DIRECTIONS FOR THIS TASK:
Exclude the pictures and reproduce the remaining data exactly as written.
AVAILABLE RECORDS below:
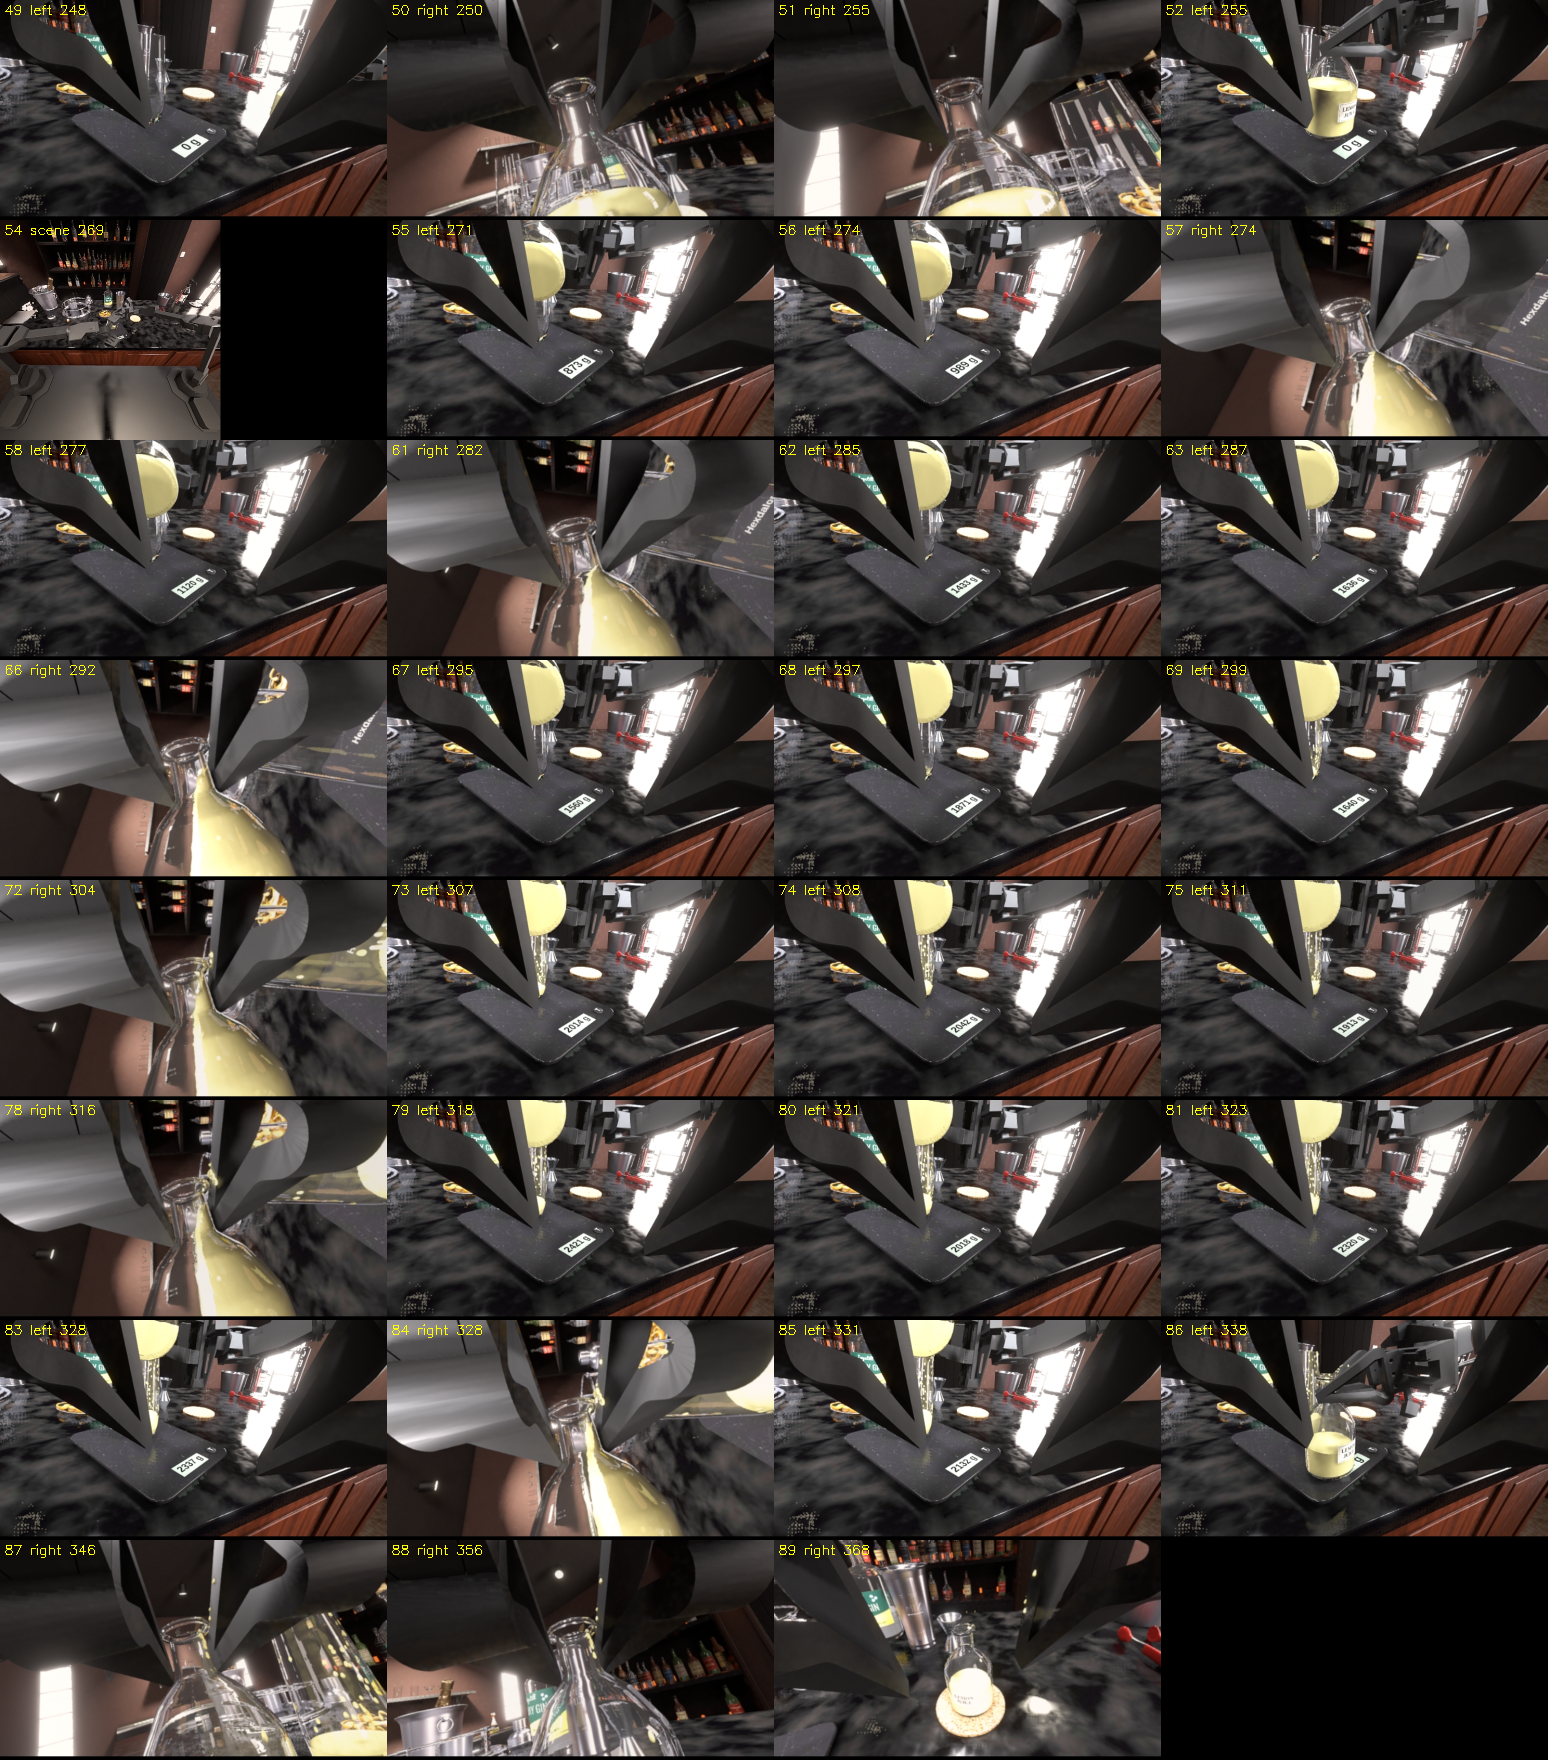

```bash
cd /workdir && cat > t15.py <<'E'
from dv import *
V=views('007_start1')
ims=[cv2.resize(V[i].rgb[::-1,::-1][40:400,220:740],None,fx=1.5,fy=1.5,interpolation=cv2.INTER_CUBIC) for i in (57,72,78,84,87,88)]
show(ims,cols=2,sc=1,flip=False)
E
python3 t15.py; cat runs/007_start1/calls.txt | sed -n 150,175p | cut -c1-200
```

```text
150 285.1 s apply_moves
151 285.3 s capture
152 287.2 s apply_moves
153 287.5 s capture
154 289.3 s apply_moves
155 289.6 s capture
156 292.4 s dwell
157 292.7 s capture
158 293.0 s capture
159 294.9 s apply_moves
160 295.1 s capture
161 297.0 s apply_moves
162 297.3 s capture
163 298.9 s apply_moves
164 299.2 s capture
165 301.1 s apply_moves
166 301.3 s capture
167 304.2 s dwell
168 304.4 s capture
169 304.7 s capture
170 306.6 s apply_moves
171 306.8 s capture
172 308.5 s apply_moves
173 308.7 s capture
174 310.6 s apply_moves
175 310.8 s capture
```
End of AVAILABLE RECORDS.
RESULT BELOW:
```bash
cd /workdir && cat > t15.py <<'E'
from dv import *
V=views('007_start1')
ims=[cv2.resize(V[i].rgb[::-1,::-1][40:400,220:740],None,fx=1.5,fy=1.5,interpolation=cv2.INTER_CUBIC) for i in (57,72,78,84,87,88)]
show(ims,cols=2,sc=1,flip=False)
E
python3 t15.py; cat runs/007_start1/calls.txt | sed -n 150,175p | cut -c1-200
```

```text
150 285.1 s apply_moves
151 285.3 s capture
152 287.2 s apply_moves
153 287.5 s capture
154 289.3 s apply_moves
155 289.6 s capture
156 292.4 s dwell
157 292.7 s capture
158 293.0 s capture
159 294.9 s apply_moves
160 295.1 s capture
161 297.0 s apply_moves
162 297.3 s capture
163 298.9 s apply_moves
164 299.2 s capture
165 301.1 s apply_moves
166 301.3 s capture
167 304.2 s dwell
168 304.4 s capture
169 304.7 s capture
170 306.6 s apply_moves
171 306.8 s capture
172 308.5 s apply_moves
173 308.7 s capture
174 310.6 s apply_moves
175 310.8 s capture
```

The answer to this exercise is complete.